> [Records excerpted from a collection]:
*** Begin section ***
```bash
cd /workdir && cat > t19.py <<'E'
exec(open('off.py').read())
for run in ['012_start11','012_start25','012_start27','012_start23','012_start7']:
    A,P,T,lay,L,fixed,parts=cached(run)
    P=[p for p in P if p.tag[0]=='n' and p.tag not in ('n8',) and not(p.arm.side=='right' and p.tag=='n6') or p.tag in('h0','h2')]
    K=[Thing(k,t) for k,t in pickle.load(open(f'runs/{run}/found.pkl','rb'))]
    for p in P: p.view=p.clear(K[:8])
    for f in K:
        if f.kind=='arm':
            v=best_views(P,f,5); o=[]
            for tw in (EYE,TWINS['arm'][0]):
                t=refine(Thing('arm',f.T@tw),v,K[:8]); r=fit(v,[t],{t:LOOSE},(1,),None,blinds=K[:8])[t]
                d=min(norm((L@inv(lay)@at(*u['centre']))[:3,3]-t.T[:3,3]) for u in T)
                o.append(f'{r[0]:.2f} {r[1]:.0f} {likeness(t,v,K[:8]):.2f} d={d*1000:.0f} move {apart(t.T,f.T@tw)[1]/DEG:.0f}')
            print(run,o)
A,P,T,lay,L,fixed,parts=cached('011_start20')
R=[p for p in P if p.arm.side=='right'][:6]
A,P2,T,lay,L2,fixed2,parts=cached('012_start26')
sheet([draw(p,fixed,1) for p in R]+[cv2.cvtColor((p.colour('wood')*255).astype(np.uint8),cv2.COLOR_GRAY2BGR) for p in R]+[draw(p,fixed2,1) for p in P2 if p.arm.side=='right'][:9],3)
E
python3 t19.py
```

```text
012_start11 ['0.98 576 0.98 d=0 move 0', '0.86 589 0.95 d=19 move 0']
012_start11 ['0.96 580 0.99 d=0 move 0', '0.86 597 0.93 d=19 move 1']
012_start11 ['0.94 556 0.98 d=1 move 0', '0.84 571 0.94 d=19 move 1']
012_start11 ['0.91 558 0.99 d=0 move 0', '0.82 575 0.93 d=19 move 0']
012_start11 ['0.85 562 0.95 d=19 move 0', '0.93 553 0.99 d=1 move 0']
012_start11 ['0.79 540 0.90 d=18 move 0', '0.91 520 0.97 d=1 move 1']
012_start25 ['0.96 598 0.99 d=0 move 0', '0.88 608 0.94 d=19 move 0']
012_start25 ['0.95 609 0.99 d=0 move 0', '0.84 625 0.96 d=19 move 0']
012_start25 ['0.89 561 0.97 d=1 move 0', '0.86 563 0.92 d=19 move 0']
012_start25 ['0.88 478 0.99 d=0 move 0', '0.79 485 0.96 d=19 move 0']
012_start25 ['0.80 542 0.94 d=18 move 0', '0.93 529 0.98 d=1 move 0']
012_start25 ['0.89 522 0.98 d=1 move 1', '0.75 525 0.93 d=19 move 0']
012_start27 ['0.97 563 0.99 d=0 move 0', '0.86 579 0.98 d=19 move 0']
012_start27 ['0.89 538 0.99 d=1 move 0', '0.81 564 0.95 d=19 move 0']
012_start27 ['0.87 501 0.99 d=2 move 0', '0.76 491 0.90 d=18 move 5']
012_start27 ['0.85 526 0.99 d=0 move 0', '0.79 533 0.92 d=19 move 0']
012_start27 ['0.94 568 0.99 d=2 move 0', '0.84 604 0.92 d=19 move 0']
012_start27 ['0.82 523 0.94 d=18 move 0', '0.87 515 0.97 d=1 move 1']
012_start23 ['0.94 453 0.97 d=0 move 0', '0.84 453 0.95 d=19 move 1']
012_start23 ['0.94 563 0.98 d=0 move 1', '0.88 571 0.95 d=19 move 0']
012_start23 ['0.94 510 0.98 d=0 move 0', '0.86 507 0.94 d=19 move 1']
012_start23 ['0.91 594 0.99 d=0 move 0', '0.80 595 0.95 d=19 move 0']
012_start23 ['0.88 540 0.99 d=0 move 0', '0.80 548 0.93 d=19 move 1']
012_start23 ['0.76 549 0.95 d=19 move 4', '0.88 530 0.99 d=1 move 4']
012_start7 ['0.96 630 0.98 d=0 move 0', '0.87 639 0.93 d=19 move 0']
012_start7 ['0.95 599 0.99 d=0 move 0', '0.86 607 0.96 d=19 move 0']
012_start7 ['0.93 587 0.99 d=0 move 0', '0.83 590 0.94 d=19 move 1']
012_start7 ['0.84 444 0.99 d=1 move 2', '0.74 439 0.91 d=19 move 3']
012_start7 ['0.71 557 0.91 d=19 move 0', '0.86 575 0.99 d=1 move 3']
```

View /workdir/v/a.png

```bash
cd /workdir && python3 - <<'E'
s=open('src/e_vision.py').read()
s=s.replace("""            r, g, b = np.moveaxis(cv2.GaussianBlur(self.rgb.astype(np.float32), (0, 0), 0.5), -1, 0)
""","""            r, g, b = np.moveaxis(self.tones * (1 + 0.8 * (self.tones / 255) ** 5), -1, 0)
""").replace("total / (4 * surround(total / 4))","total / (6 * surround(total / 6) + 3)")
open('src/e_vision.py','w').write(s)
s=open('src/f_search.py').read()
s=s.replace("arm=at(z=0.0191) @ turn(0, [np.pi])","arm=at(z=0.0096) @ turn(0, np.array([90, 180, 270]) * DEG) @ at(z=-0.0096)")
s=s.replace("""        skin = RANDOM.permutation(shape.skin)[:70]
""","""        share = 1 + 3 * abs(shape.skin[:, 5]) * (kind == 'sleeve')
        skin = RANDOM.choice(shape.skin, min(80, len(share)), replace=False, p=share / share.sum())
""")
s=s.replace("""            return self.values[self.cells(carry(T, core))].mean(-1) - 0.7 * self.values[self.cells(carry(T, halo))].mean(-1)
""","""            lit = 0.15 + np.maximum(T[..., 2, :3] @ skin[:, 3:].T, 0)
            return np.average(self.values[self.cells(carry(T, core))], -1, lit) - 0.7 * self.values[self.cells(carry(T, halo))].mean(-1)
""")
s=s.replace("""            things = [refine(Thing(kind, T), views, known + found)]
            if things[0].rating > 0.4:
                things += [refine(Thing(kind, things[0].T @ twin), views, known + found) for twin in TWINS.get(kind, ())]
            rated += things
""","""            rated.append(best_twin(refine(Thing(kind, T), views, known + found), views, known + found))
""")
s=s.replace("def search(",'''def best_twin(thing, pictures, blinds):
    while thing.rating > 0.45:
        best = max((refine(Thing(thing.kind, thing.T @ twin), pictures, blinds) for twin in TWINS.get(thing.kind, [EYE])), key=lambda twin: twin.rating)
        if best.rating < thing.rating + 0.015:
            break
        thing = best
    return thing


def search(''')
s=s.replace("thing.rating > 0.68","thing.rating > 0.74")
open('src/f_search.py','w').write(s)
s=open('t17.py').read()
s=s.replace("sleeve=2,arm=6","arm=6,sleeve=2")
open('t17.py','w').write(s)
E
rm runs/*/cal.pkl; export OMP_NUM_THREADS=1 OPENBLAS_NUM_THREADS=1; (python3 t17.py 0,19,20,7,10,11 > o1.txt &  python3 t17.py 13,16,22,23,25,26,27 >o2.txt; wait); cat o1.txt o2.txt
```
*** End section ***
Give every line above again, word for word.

```bash
cd /workdir && cat > t19.py <<'E'
exec(open('off.py').read())
for run in ['012_start11','012_start25','012_start27','012_start23','012_start7']:
    A,P,T,lay,L,fixed,parts=cached(run)
    P=[p for p in P if p.tag[0]=='n' and p.tag not in ('n8',) and not(p.arm.side=='right' and p.tag=='n6') or p.tag in('h0','h2')]
    K=[Thing(k,t) for k,t in pickle.load(open(f'runs/{run}/found.pkl','rb'))]
    for p in P: p.view=p.clear(K[:8])
    for f in K:
        if f.kind=='arm':
            v=best_views(P,f,5); o=[]
            for tw in (EYE,TWINS['arm'][0]):
                t=refine(Thing('arm',f.T@tw),v,K[:8]); r=fit(v,[t],{t:LOOSE},(1,),None,blinds=K[:8])[t]
                d=min(norm((L@inv(lay)@at(*u['centre']))[:3,3]-t.T[:3,3]) for u in T)
                o.append(f'{r[0]:.2f} {r[1]:.0f} {likeness(t,v,K[:8]):.2f} d={d*1000:.0f} move {apart(t.T,f.T@tw)[1]/DEG:.0f}')
            print(run,o)
A,P,T,lay,L,fixed,parts=cached('011_start20')
R=[p for p in P if p.arm.side=='right'][:6]
A,P2,T,lay,L2,fixed2,parts=cached('012_start26')
sheet([draw(p,fixed,1) for p in R]+[cv2.cvtColor((p.colour('wood')*255).astype(np.uint8),cv2.COLOR_GRAY2BGR) for p in R]+[draw(p,fixed2,1) for p in P2 if p.arm.side=='right'][:9],3)
E
python3 t19.py
```

```text
012_start11 ['0.98 576 0.98 d=0 move 0', '0.86 589 0.95 d=19 move 0']
012_start11 ['0.96 580 0.99 d=0 move 0', '0.86 597 0.93 d=19 move 1']
012_start11 ['0.94 556 0.98 d=1 move 0', '0.84 571 0.94 d=19 move 1']
012_start11 ['0.91 558 0.99 d=0 move 0', '0.82 575 0.93 d=19 move 0']
012_start11 ['0.85 562 0.95 d=19 move 0', '0.93 553 0.99 d=1 move 0']
012_start11 ['0.79 540 0.90 d=18 move 0', '0.91 520 0.97 d=1 move 1']
012_start25 ['0.96 598 0.99 d=0 move 0', '0.88 608 0.94 d=19 move 0']
012_start25 ['0.95 609 0.99 d=0 move 0', '0.84 625 0.96 d=19 move 0']
012_start25 ['0.89 561 0.97 d=1 move 0', '0.86 563 0.92 d=19 move 0']
012_start25 ['0.88 478 0.99 d=0 move 0', '0.79 485 0.96 d=19 move 0']
012_start25 ['0.80 542 0.94 d=18 move 0', '0.93 529 0.98 d=1 move 0']
012_start25 ['0.89 522 0.98 d=1 move 1', '0.75 525 0.93 d=19 move 0']
012_start27 ['0.97 563 0.99 d=0 move 0', '0.86 579 0.98 d=19 move 0']
012_start27 ['0.89 538 0.99 d=1 move 0', '0.81 564 0.95 d=19 move 0']
012_start27 ['0.87 501 0.99 d=2 move 0', '0.76 491 0.90 d=18 move 5']
012_start27 ['0.85 526 0.99 d=0 move 0', '0.79 533 0.92 d=19 move 0']
012_start27 ['0.94 568 0.99 d=2 move 0', '0.84 604 0.92 d=19 move 0']
012_start27 ['0.82 523 0.94 d=18 move 0', '0.87 515 0.97 d=1 move 1']
012_start23 ['0.94 453 0.97 d=0 move 0', '0.84 453 0.95 d=19 move 1']
012_start23 ['0.94 563 0.98 d=0 move 1', '0.88 571 0.95 d=19 move 0']
012_start23 ['0.94 510 0.98 d=0 move 0', '0.86 507 0.94 d=19 move 1']
012_start23 ['0.91 594 0.99 d=0 move 0', '0.80 595 0.95 d=19 move 0']
012_start23 ['0.88 540 0.99 d=0 move 0', '0.80 548 0.93 d=19 move 1']
012_start23 ['0.76 549 0.95 d=19 move 4', '0.88 530 0.99 d=1 move 4']
012_start7 ['0.96 630 0.98 d=0 move 0', '0.87 639 0.93 d=19 move 0']
012_start7 ['0.95 599 0.99 d=0 move 0', '0.86 607 0.96 d=19 move 0']
012_start7 ['0.93 587 0.99 d=0 move 0', '0.83 590 0.94 d=19 move 1']
012_start7 ['0.84 444 0.99 d=1 move 2', '0.74 439 0.91 d=19 move 3']
012_start7 ['0.71 557 0.91 d=19 move 0', '0.86 575 0.99 d=1 move 3']
```

View /workdir/v/a.png

```bash
cd /workdir && python3 - <<'E'
s=open('src/e_vision.py').read()
s=s.replace("""            r, g, b = np.moveaxis(cv2.GaussianBlur(self.rgb.astype(np.float32), (0, 0), 0.5), -1, 0)
""","""            r, g, b = np.moveaxis(self.tones * (1 + 0.8 * (self.tones / 255) ** 5), -1, 0)
""").replace("total / (4 * surround(total / 4))","total / (6 * surround(total / 6) + 3)")
open('src/e_vision.py','w').write(s)
s=open('src/f_search.py').read()
s=s.replace("arm=at(z=0.0191) @ turn(0, [np.pi])","arm=at(z=0.0096) @ turn(0, np.array([90, 180, 270]) * DEG) @ at(z=-0.0096)")
s=s.replace("""        skin = RANDOM.permutation(shape.skin)[:70]
""","""        share = 1 + 3 * abs(shape.skin[:, 5]) * (kind == 'sleeve')
        skin = RANDOM.choice(shape.skin, min(80, len(share)), replace=False, p=share / share.sum())
""")
s=s.replace("""            return self.values[self.cells(carry(T, core))].mean(-1) - 0.7 * self.values[self.cells(carry(T, halo))].mean(-1)
""","""            lit = 0.15 + np.maximum(T[..., 2, :3] @ skin[:, 3:].T, 0)
            return np.average(self.values[self.cells(carry(T, core))], -1, lit) - 0.7 * self.values[self.cells(carry(T, halo))].mean(-1)
""")
s=s.replace("""            things = [refine(Thing(kind, T), views, known + found)]
            if things[0].rating > 0.4:
                things += [refine(Thing(kind, things[0].T @ twin), views, known + found) for twin in TWINS.get(kind, ())]
            rated += things
""","""            rated.append(best_twin(refine(Thing(kind, T), views, known + found), views, known + found))
""")
s=s.replace("def search(",'''def best_twin(thing, pictures, blinds):
    while thing.rating > 0.45:
        best = max((refine(Thing(thing.kind, thing.T @ twin), pictures, blinds) for twin in TWINS.get(thing.kind, [EYE])), key=lambda twin: twin.rating)
        if best.rating < thing.rating + 0.015:
            break
        thing = best
    return thing


def search(''')
s=s.replace("thing.rating > 0.68","thing.rating > 0.74")
open('src/f_search.py','w').write(s)
s=open('t17.py').read()
s=s.replace("sleeve=2,arm=6","arm=6,sleeve=2")
open('t17.py','w').write(s)
E
rm runs/*/cal.pkl; export OMP_NUM_THREADS=1 OPENBLAS_NUM_THREADS=1; (python3 t17.py 0,19,20,7,10,11 > o1.txt &  python3 t17.py 13,16,22,23,25,26,27 >o2.txt; wait); cat o1.txt o2.txt
```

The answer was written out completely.